Назвать ребенка должна мать.
Этне беззвучно открывала и закрывала рот, спазм сжал ей горло, и она не могла вымолвить ни звука. Тело ее тоже сводило судорогами последней горячки. Филида не сдержалась и зарыдала. Тогда подруга знакомыми обирающими движениями, как это неосознанно делают все те, за кем уже явилась смерть и ждет минуты своего торжества, провела пальцами по одежде, одной рукой ухватила запястье другой и стянула с него что-то невидимое, а затем указала на сверток с ребенком. Тэа поднесла ей сына, Этне вытащила из-под шали его правую ручку и словно бы надела незримый оберег на запястье младенца.
— Как назвать его, Этне? Скажи, как мне его назвать?!
«Одолеть его может лишь тот, кто носит мое имя, но не является мной!..»
И вот глубокой ночью среди зимы сверкнула в небе молния да грянул гром.
Этне собрала последние силы, разлепила искусанные губы и, заикнувшись, прохрипела короткое слово:
— А… Араун!
Жизнь вырвалась из ее глаз, они остекленели, подернулись инеем другого мира, а победный вопль невидимых тварей известил Священную дубраву о принесенной жертве.
От алтаря на берегу ледяной, но не стынущей даже в морозы речки отделились тени. Три невысоких зверя, держась друг за дружкой, потрусили прочь, нюхая землю и заметая следы длинным пушистым хвостом, и лишь тот, что бежал посередине, то и дело останавливался, тоскливо смотрел через плечо, а из горла его вырывался тихий стон, похожий на человеческий плач»…
…Джен в недоумении глядела на исписанный ее почерком листок.

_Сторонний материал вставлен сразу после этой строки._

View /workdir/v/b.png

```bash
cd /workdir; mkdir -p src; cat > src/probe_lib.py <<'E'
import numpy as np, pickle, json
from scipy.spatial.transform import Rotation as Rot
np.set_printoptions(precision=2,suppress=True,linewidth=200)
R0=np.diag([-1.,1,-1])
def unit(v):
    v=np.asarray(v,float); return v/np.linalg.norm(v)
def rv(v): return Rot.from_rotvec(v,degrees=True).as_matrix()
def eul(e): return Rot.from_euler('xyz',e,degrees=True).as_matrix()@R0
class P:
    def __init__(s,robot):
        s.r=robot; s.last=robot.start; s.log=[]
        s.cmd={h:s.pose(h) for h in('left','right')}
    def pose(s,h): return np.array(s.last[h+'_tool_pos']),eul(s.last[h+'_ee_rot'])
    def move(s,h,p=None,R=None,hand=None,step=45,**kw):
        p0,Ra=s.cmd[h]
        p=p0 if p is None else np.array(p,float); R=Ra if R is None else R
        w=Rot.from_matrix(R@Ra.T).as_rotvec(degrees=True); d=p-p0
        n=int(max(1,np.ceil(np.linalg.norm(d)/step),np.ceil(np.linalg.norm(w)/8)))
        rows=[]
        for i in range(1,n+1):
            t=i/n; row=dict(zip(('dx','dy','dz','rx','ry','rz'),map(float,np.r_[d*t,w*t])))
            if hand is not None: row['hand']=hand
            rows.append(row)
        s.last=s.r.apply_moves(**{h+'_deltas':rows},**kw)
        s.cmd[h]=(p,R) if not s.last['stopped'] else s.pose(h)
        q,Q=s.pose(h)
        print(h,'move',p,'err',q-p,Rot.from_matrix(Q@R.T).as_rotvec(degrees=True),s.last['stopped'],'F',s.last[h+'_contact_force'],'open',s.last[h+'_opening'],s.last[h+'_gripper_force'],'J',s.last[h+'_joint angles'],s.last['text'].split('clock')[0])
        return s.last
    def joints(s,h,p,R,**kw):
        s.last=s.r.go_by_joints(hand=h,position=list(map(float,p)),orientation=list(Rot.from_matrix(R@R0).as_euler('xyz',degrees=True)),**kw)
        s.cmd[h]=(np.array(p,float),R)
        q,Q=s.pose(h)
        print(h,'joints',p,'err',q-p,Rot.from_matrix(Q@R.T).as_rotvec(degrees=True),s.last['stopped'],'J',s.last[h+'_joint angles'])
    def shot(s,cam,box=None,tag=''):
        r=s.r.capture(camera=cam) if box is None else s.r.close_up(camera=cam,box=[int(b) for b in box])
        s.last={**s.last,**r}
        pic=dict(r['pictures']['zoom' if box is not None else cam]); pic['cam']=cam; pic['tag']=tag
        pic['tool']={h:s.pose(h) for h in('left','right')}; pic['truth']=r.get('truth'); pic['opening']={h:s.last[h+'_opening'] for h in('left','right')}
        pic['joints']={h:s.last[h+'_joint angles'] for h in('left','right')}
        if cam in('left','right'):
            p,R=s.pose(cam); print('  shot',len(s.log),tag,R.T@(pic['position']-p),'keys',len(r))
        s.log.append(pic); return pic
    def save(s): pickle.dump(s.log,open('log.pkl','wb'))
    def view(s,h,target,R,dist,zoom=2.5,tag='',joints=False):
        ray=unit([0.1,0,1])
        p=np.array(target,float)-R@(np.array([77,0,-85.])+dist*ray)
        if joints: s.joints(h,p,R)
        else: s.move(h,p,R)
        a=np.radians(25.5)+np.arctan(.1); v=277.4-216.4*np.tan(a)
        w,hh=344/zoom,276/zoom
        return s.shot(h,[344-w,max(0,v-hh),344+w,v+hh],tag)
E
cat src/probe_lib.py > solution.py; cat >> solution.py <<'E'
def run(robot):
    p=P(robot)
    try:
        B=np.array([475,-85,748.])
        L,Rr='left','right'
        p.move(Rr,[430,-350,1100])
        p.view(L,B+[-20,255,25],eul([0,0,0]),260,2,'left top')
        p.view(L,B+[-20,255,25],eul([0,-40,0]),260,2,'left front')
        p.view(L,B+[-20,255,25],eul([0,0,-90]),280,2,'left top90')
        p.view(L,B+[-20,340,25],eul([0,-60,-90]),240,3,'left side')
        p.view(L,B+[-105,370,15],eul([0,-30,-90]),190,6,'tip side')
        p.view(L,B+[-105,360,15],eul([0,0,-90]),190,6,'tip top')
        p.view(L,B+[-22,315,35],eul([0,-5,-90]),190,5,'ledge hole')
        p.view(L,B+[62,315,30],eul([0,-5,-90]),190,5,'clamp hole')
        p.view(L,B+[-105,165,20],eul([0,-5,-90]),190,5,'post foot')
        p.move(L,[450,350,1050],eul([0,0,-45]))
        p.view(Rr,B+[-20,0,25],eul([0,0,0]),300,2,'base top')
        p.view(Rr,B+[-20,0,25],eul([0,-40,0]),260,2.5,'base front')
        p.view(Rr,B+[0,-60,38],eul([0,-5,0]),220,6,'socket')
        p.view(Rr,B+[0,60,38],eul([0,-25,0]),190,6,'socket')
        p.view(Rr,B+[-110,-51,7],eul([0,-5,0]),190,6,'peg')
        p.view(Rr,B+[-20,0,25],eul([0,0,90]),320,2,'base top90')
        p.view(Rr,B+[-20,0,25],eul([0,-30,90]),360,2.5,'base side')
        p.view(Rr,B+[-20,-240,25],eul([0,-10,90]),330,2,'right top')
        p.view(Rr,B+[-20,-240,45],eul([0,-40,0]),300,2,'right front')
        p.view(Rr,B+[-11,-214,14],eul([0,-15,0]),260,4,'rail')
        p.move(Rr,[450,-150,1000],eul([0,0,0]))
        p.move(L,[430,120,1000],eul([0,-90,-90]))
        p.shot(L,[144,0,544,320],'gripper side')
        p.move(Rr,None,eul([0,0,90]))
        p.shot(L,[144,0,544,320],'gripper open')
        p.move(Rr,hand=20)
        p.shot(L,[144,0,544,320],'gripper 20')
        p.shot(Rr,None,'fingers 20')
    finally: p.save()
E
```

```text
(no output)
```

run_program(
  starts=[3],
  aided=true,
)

Слова арии Медузы были перед нею — где-то зачеркнутые, где-то переправленные поверх, — но она не помнила ни единой секунды, когда делала все это.
Девушка напела несколько строчек и сама изумилась, как плавно они легли на исходный мотив.
— Быть может, я просто из поздних, — подходя к небольшому зеркалу, улыбнулась она своему отражению. А потом добавила, стараясь говорить ниже и отрывистее: — Ничего, Дженнаро, даст бог — ты как-нибудь выкрутишься…
Еще не открыв дверь, а только приблизившись к порогу, да Виенна ощутил этот страшный запах, происхождение которого не спутаешь ни с чем. Внутри заброшенной постройки удушливо-гнилостная волна трупной вони стала еще невыносимее. У входа приставу козырнул полицейский, выставленный в караул, и указал на лестницу.